School of Public Health and Community Medicine, University of New South Wales, Sydney, NSW 2052, Australia.
BMC Fam Pract. 2010 Aug 12;11:59. doi: 10.1186/1471-2296-11-59.
This study will test the uptake and effectiveness of a flexible package of smoking cessation support provided primarily by the practice nurse (PN) and tailored to meet the needs of a diversity of patients.
METHODS/DESIGN: This study is a cluster randomised trial, with practices allocated to one of three groups 1) Quit with Practice Nurse 2) Quitline referral 3) GP usual care. PNs from practices randomised to the intervention group will receive a training course in smoking cessation followed by access to mentoring. GPs from practices randomised to the Quitline referral group will receive information about the study and the process of written referral and GPs in the usual care group will receive information about the study. Eligible patients are those aged 18 and over presenting to their GP who are daily or weekly smokers and who are able to give informed consent. Patients on low incomes in all three groups will be able to access free nicotine patches.Primary outcomes are sustained abstinence and point prevalence abstinence at the three month and 12 month follow-up points; and incremental cost effectiveness ratios at 12 months. Process evaluation on the reach and acceptability of the intervention approached will be collected through Computer Assisted Telephone Interviews (CATI) with patients and semi-structured interviews with PNs and GPs.The primary analysis will be by intention to treat. Cessation outcomes will be compared between the three arms at three months and 12 month follow-up using multiple logistic regression. The incremental cost effectiveness ratios will be estimated for the 12 month quit rate for the intervention groups compared to usual care and to each other. Analysis of qualitative data on process outcomes will be based on thematic analysis.

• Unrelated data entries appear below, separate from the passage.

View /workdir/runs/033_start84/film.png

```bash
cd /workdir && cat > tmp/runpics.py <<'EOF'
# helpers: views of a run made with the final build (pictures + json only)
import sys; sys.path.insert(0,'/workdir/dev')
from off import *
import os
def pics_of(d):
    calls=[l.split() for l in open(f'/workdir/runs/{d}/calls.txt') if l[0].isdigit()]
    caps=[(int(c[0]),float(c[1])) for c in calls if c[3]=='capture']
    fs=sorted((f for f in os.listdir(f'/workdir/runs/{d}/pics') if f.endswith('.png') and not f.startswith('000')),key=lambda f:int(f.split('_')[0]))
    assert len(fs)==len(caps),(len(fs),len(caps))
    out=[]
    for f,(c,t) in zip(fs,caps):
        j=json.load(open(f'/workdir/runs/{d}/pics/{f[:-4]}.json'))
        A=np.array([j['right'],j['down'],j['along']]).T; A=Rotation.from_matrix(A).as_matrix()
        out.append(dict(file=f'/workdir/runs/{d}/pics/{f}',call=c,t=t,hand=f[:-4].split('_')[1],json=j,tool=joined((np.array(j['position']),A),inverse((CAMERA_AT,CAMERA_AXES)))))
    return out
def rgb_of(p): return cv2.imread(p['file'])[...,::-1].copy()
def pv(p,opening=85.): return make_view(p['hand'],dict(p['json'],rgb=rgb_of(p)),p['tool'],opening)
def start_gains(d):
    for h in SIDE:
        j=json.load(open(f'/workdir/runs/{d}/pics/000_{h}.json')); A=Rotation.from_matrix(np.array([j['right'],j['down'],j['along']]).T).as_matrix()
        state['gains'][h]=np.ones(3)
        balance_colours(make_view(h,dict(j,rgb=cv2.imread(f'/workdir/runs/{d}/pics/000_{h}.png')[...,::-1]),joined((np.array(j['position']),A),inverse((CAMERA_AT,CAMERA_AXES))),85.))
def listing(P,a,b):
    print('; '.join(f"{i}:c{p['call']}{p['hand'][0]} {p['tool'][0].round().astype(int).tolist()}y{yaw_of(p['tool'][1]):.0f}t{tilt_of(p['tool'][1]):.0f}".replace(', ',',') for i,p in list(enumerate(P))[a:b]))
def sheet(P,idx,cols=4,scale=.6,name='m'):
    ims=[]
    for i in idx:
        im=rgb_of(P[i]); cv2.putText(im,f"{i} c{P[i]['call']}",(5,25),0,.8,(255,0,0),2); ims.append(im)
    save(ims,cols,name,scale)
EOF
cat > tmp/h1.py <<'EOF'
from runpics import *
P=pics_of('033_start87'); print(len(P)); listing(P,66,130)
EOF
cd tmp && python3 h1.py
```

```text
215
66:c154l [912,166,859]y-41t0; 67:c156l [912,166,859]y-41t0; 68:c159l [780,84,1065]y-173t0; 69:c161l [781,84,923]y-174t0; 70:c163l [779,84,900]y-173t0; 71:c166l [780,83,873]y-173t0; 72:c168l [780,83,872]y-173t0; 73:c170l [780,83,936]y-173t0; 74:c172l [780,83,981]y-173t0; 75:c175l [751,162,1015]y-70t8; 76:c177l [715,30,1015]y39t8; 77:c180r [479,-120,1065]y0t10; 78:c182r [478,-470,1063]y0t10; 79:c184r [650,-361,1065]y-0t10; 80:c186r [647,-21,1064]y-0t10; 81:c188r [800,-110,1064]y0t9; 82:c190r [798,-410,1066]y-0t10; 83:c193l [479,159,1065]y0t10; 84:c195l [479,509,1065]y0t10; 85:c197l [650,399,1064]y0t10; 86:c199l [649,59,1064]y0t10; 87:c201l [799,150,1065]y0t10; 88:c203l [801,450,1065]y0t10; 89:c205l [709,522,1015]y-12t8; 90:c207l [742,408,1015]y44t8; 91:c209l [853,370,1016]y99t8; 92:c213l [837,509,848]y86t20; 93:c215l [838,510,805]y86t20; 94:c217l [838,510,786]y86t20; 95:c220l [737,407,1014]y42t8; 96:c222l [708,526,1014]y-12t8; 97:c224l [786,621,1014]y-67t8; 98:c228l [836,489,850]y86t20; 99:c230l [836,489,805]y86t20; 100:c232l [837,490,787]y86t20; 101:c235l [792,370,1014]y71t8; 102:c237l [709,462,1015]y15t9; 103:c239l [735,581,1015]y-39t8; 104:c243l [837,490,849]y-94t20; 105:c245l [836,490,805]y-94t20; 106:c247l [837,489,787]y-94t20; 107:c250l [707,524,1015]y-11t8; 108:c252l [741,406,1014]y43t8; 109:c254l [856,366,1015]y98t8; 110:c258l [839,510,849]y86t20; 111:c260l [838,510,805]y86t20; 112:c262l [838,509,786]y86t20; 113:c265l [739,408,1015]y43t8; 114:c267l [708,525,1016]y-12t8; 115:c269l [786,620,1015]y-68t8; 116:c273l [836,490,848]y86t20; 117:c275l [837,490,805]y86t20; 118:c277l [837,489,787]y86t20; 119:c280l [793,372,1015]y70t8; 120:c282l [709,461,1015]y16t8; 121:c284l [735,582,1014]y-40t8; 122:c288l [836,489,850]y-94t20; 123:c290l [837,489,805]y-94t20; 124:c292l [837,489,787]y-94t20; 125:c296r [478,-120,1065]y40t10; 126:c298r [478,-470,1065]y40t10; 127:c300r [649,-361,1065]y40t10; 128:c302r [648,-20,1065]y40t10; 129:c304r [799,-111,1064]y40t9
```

High quality evidence on effectiveness of practice nurse interventions is needed to inform health policy on development of practice nurse roles. If effective, flexible support from the PN in partnership with the GP and the Quitline could become the preferred model for providing smoking cessation advice in Australian general practice.
ACTRN12609001040257.
本研究将测试主要由执业护士(PN)提供的灵活戒烟支持包的接受程度和有效性,并根据患者的需求进行调整。
方法/设计:这是一项群组随机试验,将诊所分配到以下三个组之一:1)与执业护士一起戒烟;2)戒烟热线转介;3)GP 常规护理。随机分配到干预组的 PN 将接受戒烟培训课程,然后获得指导。随机分配到戒烟热线转介组的 GP 将获得有关该研究的信息和书面转介过程,而常规护理组的 GP 将获得有关该研究的信息。符合条件的患者是年龄在 18 岁及以上,向其 GP 就诊的患者,他们是每天或每周吸烟的人,并且能够给予知情同意。所有三组中收入较低的患者都可以免费获得尼古丁贴片。主要结果是在三个月和十二个月随访时的持续戒烟和点患病率戒烟,以及十二个月时的增量成本效益比。通过对患者进行计算机辅助电话访谈(CATI)和对 PN 和 GP 进行半结构化访谈,收集对干预措施的可达性和可接受性的过程评估。主要分析将采用意向治疗进行。使用多因素逻辑回归比较三个月和十二个月随访时三组之间的戒烟结局。干预组与常规护理组和彼此之间的十二个月戒烟率的增量成本效益比将进行估计。基于主题分析对定性数据进行分析。
需要高质量的实践护士干预措施有效性证据,以为实践护士角色发展的卫生政策提供信息。如果有效,PN 与 GP 和戒烟热线合作提供灵活的支持可能成为澳大利亚普通实践中提供戒烟建议的首选模式。
ACTRN12609001040257。